Renato Matos: "Preciso de silêncio para criar coisas novas"

Outro músico que escolheu o vilarejo foi Renato Matos. Baiano radicado em Brasília, ele construiu sua primeira casa na vila dezesseis anos atrás, quando começou o boom de artistas para o lugar. Mesmo vivendo numa cidade pouco barulhenta como Brasília, optou pelo campo. "O artista precisa de tempo ocioso e silêncio para criar coisas novas", filosofa. Hoje ele tem um estúdio onde instalou um exótico instrumento batizado de Ziriguidum do Além, um conjunto de berimbaus colocados um ao lado do outro dos quais tira sons com características orientais. Renato decidiu fazer o caminho inverso e abandonar Olhos d'Água para morar em Salvador, onde pretende mostrar o que criou durante os dezesseis anos em que viveu na "ociosidade produtiva" em Olhos d'Água.

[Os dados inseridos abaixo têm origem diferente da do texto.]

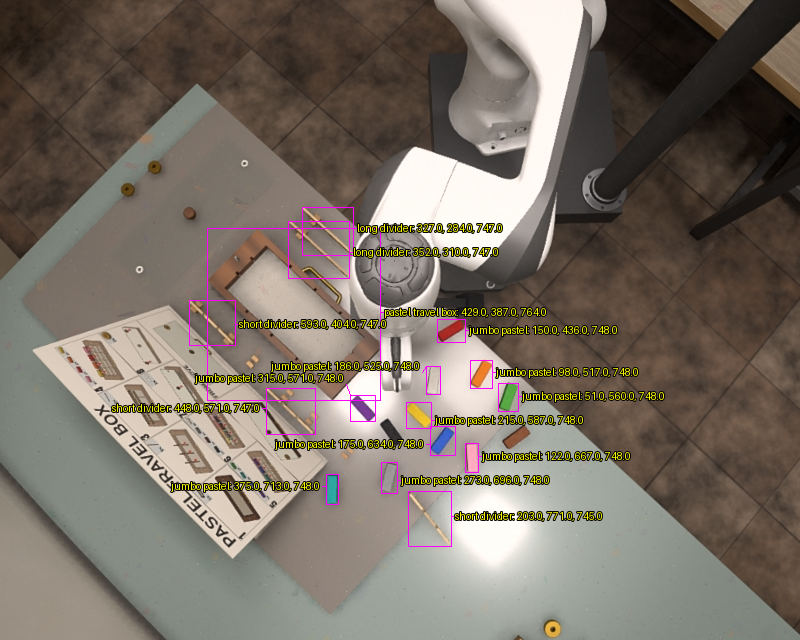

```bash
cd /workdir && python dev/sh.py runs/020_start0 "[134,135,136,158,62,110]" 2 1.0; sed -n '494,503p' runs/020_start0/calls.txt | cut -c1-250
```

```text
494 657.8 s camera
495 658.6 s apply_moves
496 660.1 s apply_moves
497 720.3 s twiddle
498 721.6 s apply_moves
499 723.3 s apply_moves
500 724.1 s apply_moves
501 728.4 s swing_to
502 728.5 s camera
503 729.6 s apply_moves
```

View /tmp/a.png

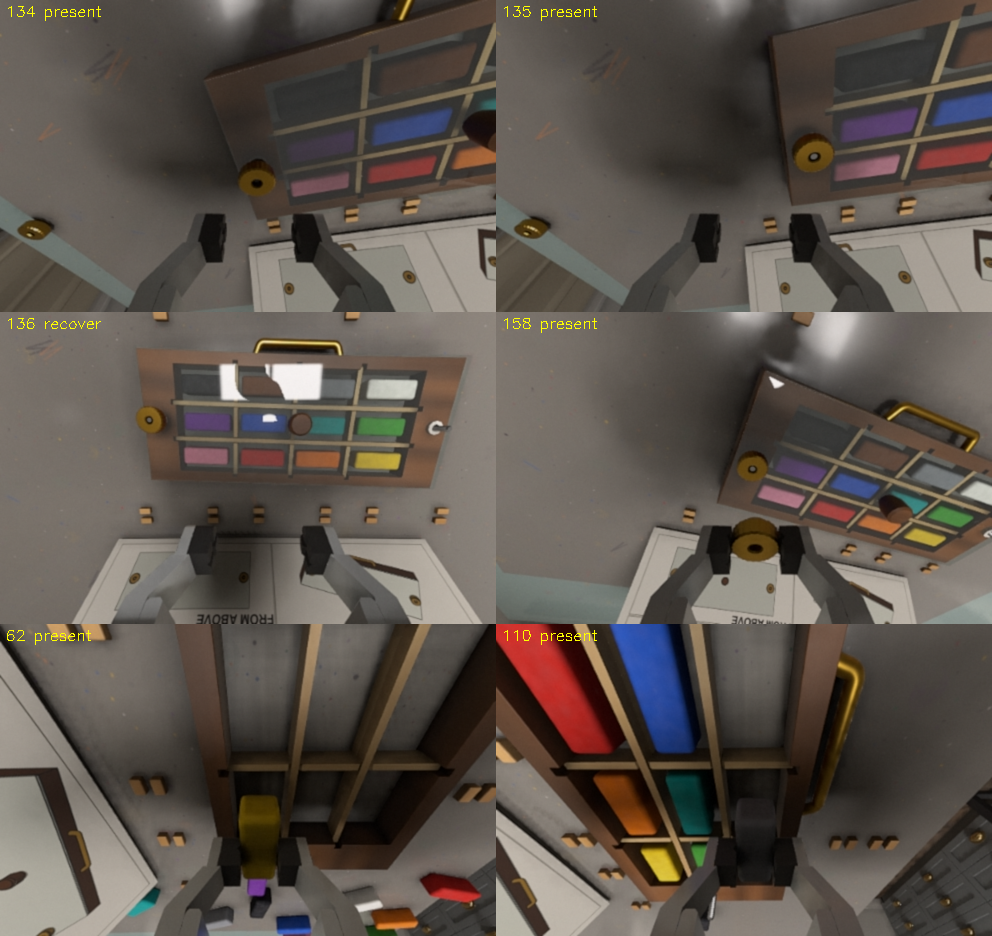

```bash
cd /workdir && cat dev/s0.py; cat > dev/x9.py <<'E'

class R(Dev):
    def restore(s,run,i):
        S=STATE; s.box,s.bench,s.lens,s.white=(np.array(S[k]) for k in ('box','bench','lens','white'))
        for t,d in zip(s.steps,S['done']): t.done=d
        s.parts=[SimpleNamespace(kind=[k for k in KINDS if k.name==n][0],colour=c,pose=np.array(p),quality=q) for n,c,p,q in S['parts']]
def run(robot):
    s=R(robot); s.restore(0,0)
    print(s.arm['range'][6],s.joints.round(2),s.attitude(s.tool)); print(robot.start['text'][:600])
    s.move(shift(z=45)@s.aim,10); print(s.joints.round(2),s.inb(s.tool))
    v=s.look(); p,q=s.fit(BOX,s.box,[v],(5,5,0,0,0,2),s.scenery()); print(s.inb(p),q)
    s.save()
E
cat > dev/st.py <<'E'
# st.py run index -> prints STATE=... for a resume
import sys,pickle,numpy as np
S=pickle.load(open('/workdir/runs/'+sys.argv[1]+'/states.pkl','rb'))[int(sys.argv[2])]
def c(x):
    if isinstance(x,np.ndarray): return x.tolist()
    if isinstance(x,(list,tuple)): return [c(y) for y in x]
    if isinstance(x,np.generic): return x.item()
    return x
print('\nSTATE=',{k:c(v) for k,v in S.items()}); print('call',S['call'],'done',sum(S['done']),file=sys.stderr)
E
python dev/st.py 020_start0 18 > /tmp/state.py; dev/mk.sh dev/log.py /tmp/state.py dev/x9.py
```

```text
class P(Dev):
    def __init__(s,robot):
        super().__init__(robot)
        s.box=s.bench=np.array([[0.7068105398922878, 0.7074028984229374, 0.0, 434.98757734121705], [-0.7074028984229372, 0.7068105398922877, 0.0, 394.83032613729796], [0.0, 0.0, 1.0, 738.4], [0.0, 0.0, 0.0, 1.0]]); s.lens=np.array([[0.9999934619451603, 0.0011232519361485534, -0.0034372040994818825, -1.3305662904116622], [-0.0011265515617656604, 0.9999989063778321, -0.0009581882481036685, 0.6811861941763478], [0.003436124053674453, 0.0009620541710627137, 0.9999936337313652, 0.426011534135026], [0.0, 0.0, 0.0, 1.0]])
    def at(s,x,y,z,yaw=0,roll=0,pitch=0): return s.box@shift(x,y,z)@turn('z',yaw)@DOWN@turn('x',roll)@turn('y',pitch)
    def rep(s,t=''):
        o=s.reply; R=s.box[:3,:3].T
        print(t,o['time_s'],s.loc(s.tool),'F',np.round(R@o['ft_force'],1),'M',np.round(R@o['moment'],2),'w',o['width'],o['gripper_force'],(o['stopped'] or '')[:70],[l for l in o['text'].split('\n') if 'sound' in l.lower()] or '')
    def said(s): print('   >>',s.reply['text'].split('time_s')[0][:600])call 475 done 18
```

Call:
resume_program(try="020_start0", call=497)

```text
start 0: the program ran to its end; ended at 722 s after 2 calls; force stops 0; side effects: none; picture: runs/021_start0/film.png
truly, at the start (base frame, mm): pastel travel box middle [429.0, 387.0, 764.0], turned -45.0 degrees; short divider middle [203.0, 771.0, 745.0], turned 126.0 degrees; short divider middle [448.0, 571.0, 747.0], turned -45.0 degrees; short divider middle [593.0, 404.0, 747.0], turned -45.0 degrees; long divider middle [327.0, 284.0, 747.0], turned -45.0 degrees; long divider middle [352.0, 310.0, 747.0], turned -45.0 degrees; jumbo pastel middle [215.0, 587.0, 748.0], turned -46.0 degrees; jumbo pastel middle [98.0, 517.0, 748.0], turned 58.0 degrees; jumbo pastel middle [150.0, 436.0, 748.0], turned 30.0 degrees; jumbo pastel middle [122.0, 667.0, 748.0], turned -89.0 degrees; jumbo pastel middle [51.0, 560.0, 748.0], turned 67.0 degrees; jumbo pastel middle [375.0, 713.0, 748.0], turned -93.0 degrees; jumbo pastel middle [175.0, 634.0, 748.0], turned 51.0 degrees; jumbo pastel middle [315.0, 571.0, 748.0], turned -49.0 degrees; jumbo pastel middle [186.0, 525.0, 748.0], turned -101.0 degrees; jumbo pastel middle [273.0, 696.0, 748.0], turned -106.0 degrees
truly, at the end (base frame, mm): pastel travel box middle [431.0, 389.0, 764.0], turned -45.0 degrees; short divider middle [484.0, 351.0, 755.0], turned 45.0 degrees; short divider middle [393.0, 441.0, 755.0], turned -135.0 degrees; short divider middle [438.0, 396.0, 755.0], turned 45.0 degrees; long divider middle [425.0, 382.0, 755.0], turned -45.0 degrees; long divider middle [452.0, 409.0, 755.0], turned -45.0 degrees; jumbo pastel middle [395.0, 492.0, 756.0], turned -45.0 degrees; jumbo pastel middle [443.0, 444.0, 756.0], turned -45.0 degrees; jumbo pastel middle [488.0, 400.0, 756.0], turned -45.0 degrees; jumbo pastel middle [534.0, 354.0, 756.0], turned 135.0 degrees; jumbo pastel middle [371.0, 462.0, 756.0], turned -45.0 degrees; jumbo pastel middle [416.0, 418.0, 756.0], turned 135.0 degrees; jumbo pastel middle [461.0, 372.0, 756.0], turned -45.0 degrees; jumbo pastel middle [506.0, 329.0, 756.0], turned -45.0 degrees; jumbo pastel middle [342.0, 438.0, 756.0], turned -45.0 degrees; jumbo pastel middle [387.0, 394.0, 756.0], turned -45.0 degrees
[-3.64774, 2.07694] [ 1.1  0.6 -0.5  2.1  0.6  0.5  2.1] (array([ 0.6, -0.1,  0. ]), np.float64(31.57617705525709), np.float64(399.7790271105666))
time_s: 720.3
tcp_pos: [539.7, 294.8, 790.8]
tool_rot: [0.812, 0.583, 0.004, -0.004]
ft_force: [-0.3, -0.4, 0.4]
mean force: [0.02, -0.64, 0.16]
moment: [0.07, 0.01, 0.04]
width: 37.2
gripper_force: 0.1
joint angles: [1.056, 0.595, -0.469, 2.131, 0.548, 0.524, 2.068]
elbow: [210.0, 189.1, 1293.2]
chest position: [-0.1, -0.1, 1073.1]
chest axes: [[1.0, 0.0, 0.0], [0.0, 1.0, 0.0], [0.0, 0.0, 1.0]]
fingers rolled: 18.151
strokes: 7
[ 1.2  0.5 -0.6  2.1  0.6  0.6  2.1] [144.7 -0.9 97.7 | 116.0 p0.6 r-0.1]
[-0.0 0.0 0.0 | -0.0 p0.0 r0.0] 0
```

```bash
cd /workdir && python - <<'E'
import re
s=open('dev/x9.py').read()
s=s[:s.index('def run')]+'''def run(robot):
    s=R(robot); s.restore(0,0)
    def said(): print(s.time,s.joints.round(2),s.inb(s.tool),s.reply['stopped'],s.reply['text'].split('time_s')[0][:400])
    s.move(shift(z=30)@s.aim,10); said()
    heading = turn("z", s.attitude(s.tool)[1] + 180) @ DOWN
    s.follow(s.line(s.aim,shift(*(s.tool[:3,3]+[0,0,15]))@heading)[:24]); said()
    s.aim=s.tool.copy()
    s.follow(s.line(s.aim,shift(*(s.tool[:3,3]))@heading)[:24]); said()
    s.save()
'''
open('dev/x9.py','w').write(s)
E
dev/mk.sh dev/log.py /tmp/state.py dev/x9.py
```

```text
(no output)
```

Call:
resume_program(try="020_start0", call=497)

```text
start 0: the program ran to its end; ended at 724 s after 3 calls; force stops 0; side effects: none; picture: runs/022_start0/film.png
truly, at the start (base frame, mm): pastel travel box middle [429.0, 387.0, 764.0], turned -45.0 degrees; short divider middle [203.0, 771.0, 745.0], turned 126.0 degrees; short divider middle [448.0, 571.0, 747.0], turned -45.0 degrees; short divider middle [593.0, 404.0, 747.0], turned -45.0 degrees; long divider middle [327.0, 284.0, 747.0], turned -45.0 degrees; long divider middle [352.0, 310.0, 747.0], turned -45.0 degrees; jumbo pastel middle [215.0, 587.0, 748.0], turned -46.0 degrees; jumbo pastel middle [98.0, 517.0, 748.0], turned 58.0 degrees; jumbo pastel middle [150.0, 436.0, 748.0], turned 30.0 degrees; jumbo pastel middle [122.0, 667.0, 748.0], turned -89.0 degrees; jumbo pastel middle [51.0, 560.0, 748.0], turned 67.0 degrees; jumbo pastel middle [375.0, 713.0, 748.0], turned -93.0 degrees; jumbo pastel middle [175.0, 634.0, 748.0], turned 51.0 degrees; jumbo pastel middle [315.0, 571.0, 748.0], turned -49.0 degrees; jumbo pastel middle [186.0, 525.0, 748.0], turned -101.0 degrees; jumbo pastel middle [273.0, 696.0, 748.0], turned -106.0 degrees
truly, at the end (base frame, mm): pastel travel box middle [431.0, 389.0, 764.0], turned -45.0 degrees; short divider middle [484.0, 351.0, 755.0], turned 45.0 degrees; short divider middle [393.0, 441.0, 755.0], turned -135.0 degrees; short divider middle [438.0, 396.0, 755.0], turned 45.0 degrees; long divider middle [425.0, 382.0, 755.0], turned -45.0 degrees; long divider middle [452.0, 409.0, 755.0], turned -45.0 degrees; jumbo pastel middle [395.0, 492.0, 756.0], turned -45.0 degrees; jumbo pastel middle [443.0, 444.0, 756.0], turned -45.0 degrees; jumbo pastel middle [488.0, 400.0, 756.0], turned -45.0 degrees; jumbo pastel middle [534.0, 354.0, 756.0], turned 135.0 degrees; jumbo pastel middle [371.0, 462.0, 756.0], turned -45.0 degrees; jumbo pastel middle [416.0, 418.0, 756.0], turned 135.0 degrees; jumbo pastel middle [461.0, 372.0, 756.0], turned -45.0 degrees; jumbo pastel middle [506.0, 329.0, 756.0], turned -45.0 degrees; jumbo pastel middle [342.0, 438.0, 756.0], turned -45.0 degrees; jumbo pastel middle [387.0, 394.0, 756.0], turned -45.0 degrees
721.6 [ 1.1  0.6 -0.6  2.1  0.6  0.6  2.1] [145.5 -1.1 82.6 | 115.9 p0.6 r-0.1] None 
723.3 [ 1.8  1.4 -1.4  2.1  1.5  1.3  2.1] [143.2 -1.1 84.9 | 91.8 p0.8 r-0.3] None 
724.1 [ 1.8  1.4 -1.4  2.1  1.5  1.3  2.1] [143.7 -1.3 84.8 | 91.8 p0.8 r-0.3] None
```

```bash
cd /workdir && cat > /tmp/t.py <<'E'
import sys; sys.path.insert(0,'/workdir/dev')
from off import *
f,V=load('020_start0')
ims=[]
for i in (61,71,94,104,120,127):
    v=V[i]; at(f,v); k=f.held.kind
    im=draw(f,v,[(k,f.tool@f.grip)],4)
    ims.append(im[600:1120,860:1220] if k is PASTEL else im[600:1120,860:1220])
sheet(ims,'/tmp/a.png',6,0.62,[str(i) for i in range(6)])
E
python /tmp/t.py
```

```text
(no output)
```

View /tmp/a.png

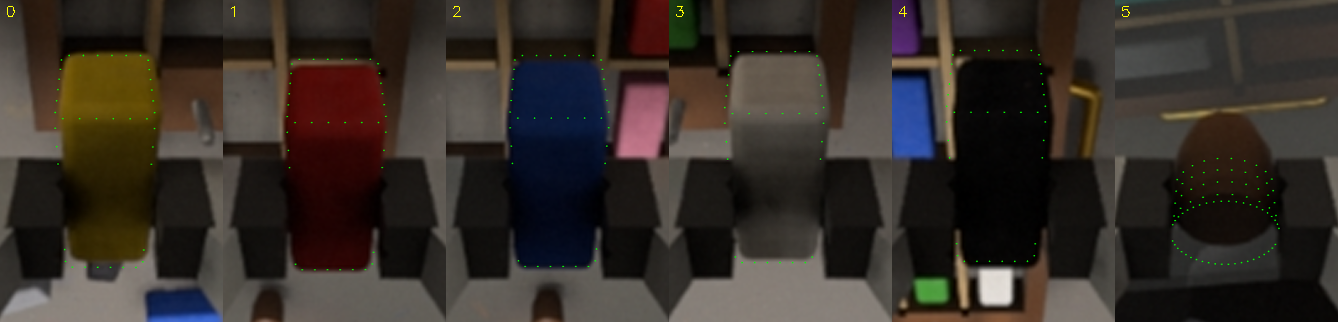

A vila atraiu, também, o empresário Antônio Fernandes. Dono de uma oficina de serigrafia com 26 empregados e máquinas caras, ele deixou tudo em Brasília para se dedicar ao Clube da Semente, uma ONG ecológica especializada em cultivo de árvores raras. Quando chegou a Olhos d'Água, em 1º de janeiro de 1990, a área em que funciona o clube era um lixão. Irritada, a namorada o abandonou. Pouco mais de dez anos depois, o clube já distribuiu gratuitamente quase 50 milhões de sementes para todo o país. Fernandes mora só, trabalha de bermuda e camiseta e nem pensa em voltar a viver na cidade. Em Olhos d'Água, os forasteiros são sempre pessoas de classe média e com nível de escolaridade muito elevado para os padrões locais. Eles formam quase metade da população e são vistos com simpatia pelos nativos. A movimentação de tantos artistas levou os habitantes locais a despertar para o artesanato, vendido em junho e dezembro, quando acontece a Feira do Troca e o lugar se enche de turistas. Um exemplo é a ceramista Durvalina Rodrigues de Castro, que há sete anos substituiu os afazeres domésticos pelo trabalho na olaria, onde faz pequenas esculturas e objetos de barro para uso doméstico. Bem diferente dos "forasteiros", que mantêm o estilo riponga da década de 70. Para estes, o sonho não morreu.